Over the years, students who have played in the game have gone on to play on Division 1 college teams and in the NFL, including Chris Brantley, Tamba Hali and Lance Ball. Others have become successful coaches.
Even after he left Hackensack to coach professional basketball, and later became an announcer, Mike Fratello, who graduated in 1965, would come back to the city for the game whenever his schedule allowed.
Fratello now lives in Ohio but keeps up with the Comets through friends in his hometown.
“When I can make it back, I always try because of what that game meant to us growing up,” he said.
Mike Miello, who graduated from Hackensack in 1962 and was the head coach from 1970 to 1975, said every year the game is “like a mini-reunion,” bringing people back home.
“You see so many former players, so many people come back for it,” he said. “It’s really special.”
Lee Larkins, who played for Hackensack in the early 1970s and went on to play at Purdue University, said the Thanksgiving game was always the one circled on the calendar.

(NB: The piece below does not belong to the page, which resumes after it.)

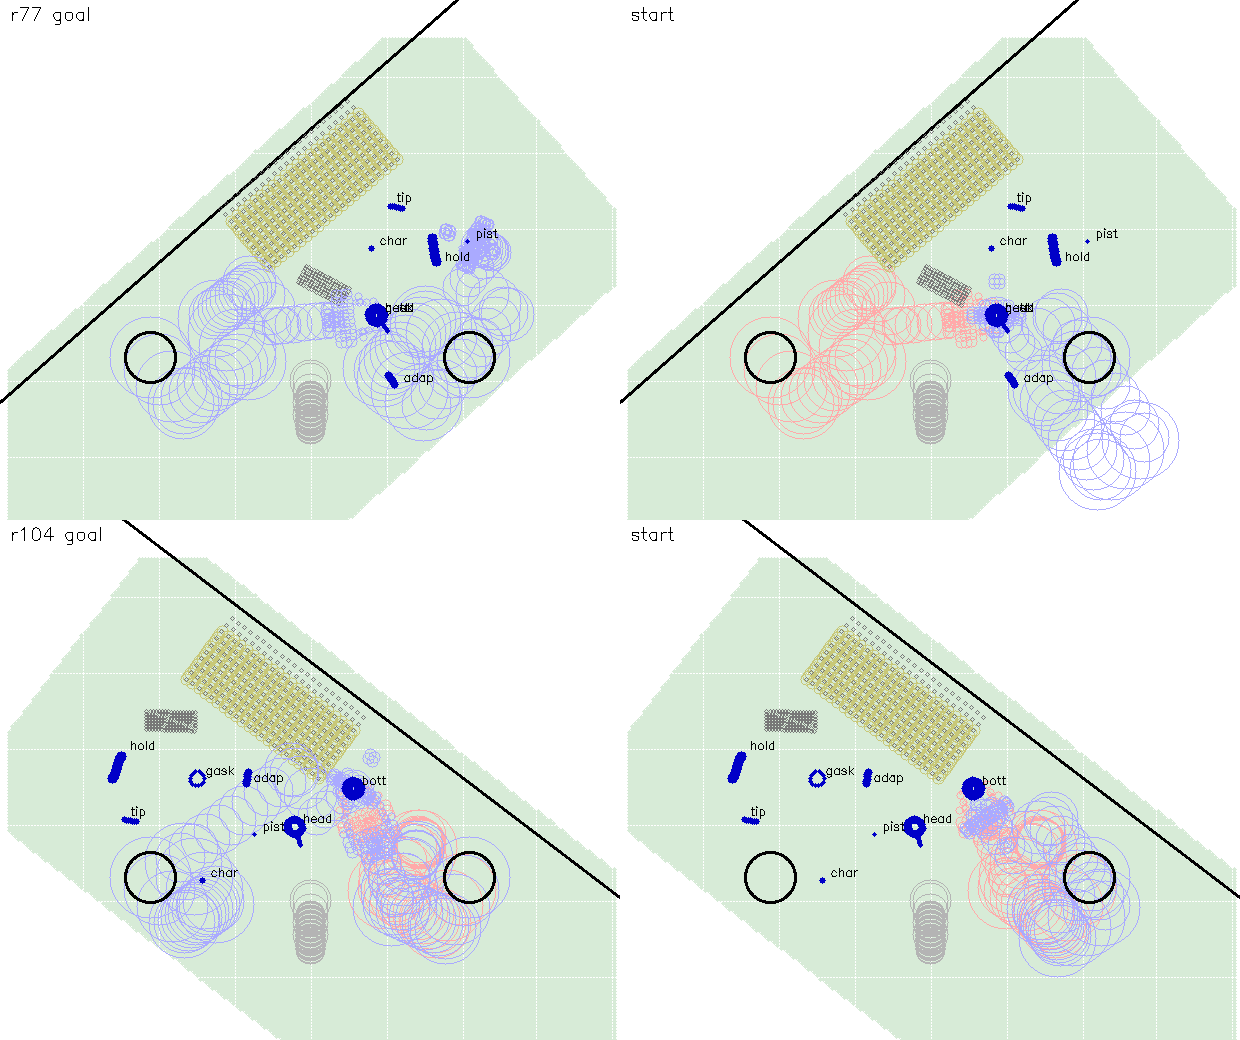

“It was just one of those big-time rivalry games. That was one of those games on the schedule that you just knew you had to win,” he said. “After the game you go home and have your turkey and sweet potato pies, so you better win, or otherwise it would just be awful.”
No matter what your season was like leading up to Thanksgiving, if your team won the game against Teaneck, the season was a success, said Tony Karcich, a 1964 Hackensack graduate who went on to become the all-time winningest coach in Bergen County with Bergen Catholic and St. Joseph’s in Montvale.
“It’s one of the most special rivalries in the state,” he said. “I remember both towns would be revved up. It was always standing room only. There was so much importance placed on that game by the community and the coaches. It was a different mindset than for any other game.”
Dennis Heck, a former longtime coach at Teaneck and a former Teaneck High School principal, will serve as the town’s honorary captain this year.
He remembered the excitement surrounding the game, the parades, bonfires, pep rallies and the way each class would decorate the high school halls the day before.
Heck’s favorite Thanksgiving Day game was in 1989, he said, when snow covered the field and the Teaneck custodian decided to plow as low as he could and paint black lines to mark the field using soot from the high school furnace.
Another year, in Hackensack, it rained so heavily that the officials couldn’t run up and down the field through the mud.
“Those are some of the best memories I have. That time of year was always so exciting because of how enthusiastic the kids were,” Heck said. “It was a culmination of what you had accomplished during the season.”
Harold Clark has seen both sides of the game, as a player for Hackensack in the late ’70s and early ’80s and later as Teaneck’s head coach. He stepped down from coaching after last season, and Cekuan James took over the role this year.
“It was a funny feeling every time I stepped out there to coach against Hackensack,” said Clark, a retired Teaneck police detective. “What a great rivalry. It’s really for bragging rights. I think this year the teams are evenly matched. It’s going to come down to who wants it the most.”
The games have nearly always been close, despite the Comets’ winning record against Teaneck, said Ressler, the Hackensack coach.
“You know no matter what, you’re going to get the other team’s best shot,” he said. “I’ve heard people compare the rivalry to Michigan/Ohio State or Alabama/Auburn. It’s always competitive. At the end of the day, it’s high school kids playing their last game of the year, some the last game of their lives. No matter what, you want to come out on top. The turkey tastes that much better when you win.”